3. Menanamkan Semangat Keberanian dan Keteguhan (Patta Riwaro):
- Pemimpin harus berani mengambil keputusan yang sulit dan bertanggung jawab atas konsekuensinya.
- Pemimpin harus teguh dalam pendiriannya dan tidak mudah terpengaruh oleh orang lain.
- Pemimpin harus selalu berusaha untuk mencapai tujuan yang telah ditetapkan.
4. Memimpin dengan Kearifan dan Kebijaksanaan (Pa'bicara):
- Pemimpin harus memiliki pengetahuan yang luas dan mendalam tentang budaya dan adat istiadat Bugis Makassar.
- Pemimpin harus mampu memberikan nasihat dan solusi yang tepat kepada orang lain.
- Pemimpin harus selalu bertindak dengan adil dan bijaksana.
5. Menjaga Persatuan dan Kesatuan (To' Lolongna):
- Pemimpin harus selalu berusaha untuk menjaga persatuan dan kesatuan antar anggota tim dan masyarakat.
- Pemimpin harus menyelesaikan konflik dan perselisihan dengan cara yang damai dan adil.
- Pemimpin harus selalu mengedepankan kepentingan bersama di atas kepentingan pribadi.
Contoh konkretnya:
- Seorang kepala desa di Sulawesi Selatan menerapkan program pembangunan desa yang melibatkan seluruh masyarakat desa. Program ini didasarkan pada nilai-nilai gotong royong dan kerjasama (mappacca) budaya Bugis Makassar. Masyarakat desa bekerja sama untuk membangun infrastruktur desa, seperti jalan, jembatan, dan sekolah. Program ini telah meningkatkan kualitas hidup masyarakat desa dan memperkuat rasa persatuan dan kesatuan di desa.

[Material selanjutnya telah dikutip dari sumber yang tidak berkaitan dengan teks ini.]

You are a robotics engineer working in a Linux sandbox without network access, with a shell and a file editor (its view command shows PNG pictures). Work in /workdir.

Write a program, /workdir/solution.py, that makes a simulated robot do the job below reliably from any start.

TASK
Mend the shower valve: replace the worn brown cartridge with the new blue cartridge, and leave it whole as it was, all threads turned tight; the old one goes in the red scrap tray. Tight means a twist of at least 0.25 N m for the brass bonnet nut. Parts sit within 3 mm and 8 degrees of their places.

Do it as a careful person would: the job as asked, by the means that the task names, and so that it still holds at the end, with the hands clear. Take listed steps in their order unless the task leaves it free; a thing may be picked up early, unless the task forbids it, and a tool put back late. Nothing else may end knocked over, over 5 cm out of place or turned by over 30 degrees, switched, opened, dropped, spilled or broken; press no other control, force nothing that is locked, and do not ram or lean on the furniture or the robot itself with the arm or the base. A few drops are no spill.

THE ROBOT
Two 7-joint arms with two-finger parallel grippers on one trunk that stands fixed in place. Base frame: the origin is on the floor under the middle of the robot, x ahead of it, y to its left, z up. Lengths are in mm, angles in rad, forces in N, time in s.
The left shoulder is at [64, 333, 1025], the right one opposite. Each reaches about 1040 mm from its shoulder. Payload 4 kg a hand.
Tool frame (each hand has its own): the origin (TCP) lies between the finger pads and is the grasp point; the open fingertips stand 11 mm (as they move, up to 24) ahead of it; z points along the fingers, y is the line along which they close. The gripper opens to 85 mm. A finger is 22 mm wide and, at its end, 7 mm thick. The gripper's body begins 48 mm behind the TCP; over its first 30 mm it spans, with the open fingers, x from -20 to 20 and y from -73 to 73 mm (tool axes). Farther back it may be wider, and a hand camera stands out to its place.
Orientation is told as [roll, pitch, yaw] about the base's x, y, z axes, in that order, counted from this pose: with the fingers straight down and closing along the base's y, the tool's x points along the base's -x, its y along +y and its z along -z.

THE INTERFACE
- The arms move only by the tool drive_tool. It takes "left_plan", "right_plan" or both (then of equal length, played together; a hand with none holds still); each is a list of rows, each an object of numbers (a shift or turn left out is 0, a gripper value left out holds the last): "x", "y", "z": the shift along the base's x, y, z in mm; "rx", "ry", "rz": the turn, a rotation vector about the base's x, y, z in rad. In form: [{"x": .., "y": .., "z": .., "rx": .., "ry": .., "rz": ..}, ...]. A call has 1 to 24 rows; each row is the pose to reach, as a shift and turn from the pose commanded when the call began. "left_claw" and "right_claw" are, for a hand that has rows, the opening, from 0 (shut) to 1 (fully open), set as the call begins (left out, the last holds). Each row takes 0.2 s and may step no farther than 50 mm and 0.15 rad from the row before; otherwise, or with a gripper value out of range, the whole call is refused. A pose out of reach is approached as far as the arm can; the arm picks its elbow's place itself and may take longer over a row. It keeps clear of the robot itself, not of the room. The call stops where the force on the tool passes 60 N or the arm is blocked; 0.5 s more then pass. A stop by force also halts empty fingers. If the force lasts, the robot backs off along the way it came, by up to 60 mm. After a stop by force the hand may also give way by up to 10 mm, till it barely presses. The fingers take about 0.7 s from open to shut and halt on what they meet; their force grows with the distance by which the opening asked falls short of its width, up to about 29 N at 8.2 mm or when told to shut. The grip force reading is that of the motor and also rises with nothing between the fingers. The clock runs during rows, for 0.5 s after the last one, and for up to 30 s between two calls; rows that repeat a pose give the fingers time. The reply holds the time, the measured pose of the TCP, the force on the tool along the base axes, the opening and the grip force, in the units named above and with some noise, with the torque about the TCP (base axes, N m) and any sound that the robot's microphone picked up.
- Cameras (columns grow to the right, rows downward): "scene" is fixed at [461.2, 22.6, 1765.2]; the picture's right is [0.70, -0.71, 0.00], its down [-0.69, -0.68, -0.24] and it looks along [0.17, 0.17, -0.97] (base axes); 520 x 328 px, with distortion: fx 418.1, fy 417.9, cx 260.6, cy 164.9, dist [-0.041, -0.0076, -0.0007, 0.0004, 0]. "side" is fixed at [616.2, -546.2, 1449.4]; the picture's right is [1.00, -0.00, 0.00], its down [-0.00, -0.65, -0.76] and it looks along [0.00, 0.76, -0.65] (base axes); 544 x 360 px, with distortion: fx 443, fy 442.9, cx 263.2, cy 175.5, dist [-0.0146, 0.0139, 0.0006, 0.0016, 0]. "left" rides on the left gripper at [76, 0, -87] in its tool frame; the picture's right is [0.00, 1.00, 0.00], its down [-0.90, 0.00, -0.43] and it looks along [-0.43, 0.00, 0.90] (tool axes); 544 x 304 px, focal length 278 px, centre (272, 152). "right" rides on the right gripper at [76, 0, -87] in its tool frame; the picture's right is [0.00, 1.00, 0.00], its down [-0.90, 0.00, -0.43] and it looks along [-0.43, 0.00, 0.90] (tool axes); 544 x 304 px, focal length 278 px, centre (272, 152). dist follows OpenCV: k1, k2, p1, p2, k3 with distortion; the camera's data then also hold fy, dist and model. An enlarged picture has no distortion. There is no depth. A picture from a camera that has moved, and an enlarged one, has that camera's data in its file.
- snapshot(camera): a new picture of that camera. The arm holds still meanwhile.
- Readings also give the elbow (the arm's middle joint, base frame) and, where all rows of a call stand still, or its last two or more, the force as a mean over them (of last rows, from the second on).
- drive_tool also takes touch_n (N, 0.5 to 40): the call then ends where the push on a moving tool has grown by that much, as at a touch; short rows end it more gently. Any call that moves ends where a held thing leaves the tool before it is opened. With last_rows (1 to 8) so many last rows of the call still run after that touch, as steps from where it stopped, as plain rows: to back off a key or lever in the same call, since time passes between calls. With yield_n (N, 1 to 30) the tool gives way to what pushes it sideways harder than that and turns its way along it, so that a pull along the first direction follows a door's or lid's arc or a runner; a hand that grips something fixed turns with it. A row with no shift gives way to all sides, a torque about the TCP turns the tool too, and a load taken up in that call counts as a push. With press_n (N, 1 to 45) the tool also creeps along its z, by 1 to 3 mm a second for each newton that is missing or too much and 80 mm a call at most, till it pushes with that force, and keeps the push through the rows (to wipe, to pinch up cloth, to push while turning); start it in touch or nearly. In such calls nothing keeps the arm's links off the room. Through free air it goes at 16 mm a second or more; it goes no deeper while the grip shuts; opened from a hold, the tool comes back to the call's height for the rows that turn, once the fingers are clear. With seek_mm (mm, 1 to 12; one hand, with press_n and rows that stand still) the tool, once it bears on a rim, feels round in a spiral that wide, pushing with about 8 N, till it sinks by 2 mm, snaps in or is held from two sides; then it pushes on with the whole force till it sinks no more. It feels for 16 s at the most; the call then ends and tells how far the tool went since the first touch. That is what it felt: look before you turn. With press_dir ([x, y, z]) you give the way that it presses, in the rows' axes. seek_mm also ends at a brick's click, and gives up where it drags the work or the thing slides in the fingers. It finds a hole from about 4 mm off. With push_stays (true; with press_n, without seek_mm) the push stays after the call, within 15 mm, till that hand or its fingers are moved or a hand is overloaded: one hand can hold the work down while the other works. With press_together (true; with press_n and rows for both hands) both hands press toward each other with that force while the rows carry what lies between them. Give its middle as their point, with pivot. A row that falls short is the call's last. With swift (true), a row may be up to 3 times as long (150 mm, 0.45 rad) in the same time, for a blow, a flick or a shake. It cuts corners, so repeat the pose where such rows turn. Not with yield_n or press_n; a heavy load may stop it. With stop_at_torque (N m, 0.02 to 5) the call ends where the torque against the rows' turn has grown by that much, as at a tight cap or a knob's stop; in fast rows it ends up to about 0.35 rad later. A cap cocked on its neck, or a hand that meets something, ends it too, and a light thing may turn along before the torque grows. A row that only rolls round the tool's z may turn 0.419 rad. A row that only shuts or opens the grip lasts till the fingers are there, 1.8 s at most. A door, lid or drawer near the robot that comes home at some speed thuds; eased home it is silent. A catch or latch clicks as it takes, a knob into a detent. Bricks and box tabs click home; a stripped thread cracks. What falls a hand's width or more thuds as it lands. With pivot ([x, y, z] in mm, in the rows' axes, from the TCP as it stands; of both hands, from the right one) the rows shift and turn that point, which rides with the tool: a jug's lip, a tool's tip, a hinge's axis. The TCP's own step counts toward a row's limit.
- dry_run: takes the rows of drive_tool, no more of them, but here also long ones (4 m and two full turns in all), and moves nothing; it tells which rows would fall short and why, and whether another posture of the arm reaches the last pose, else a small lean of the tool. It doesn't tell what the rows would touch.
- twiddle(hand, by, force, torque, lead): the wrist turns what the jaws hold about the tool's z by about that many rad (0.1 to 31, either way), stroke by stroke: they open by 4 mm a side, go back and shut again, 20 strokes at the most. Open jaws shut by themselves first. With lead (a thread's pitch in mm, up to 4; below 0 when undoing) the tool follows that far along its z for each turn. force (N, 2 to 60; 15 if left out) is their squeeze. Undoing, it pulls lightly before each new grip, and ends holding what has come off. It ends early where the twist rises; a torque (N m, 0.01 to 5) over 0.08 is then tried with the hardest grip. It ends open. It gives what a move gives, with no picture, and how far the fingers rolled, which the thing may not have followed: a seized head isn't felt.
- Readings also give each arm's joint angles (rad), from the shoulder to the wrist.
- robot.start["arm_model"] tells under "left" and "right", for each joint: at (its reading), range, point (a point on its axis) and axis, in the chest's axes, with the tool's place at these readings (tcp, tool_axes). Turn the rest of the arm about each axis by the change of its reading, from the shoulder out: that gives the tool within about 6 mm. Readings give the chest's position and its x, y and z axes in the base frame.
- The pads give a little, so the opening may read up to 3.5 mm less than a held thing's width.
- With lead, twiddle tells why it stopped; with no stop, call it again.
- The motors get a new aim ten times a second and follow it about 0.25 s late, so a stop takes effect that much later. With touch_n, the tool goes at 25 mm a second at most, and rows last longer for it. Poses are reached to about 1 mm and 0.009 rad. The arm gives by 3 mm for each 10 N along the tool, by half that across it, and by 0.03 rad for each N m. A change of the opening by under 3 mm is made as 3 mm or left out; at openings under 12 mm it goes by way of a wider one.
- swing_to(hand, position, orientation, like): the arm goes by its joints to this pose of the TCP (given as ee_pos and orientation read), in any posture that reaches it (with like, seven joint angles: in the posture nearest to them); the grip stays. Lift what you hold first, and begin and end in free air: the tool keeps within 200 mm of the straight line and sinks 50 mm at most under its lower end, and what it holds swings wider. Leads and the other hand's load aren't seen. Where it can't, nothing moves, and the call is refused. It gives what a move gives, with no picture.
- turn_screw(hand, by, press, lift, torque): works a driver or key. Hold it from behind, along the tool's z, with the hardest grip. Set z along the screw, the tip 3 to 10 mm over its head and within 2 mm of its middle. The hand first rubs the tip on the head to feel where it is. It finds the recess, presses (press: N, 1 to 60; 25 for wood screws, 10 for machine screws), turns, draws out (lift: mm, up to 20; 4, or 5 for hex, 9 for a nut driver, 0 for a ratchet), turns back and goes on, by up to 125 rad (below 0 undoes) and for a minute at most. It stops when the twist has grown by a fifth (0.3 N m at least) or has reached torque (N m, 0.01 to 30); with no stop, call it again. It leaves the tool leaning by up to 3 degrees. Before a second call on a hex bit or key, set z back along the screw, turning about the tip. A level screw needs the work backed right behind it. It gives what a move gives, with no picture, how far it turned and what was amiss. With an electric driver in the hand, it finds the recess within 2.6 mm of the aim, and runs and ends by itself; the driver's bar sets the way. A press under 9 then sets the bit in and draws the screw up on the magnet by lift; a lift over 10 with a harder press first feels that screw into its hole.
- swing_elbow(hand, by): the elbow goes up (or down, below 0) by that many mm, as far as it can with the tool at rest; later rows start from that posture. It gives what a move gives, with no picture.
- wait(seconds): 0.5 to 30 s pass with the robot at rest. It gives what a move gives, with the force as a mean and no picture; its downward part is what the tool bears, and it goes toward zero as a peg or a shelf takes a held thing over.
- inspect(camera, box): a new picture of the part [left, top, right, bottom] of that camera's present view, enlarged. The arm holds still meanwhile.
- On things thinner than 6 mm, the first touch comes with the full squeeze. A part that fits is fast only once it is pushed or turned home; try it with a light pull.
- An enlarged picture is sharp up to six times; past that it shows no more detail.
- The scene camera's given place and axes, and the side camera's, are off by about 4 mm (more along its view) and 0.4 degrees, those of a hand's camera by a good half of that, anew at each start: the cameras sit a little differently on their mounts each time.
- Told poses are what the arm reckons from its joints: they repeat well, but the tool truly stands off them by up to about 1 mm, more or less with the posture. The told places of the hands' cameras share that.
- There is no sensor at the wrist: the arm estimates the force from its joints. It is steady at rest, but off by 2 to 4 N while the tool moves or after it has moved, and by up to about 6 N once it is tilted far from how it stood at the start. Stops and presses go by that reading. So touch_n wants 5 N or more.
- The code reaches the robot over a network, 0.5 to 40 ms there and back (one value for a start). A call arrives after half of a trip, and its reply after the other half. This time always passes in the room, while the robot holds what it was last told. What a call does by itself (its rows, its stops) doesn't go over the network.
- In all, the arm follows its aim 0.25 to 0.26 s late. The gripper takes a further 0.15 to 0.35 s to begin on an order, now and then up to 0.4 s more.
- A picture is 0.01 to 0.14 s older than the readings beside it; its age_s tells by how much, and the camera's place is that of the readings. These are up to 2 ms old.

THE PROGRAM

- Seorang kepala sekolah di Makassar menerapkan sistem kepemimpinan yang demokratis dan terbuka. Guru dan staf sekolah dilibatkan dalam pengambilan keputusan tentang kebijakan sekolah. Kepala sekolah juga mendorong guru dan staf sekolah untuk berinovasi dan meningkatkan kualitas pembelajaran. Sekolah ini telah menjadi salah satu sekolah terbaik di Makassar dan banyak siswa yang berprestasi.
Kepemimpinan transformasional yang adaptif dengan budaya Bugis Makassar dapat membawa banyak manfaat bagi masyarakat dan bangsa. Pemimpin yang mampu menerapkan nilai-nilai budaya Bugis Makassar dalam kepemimpinannya dapat menciptakan lingkungan kerja yang positif, inovatif, dan berorientasi pada pencapaian tujuan bersama. Hal ini dapat meningkatkan kualitas hidup masyarakat dan bangsa.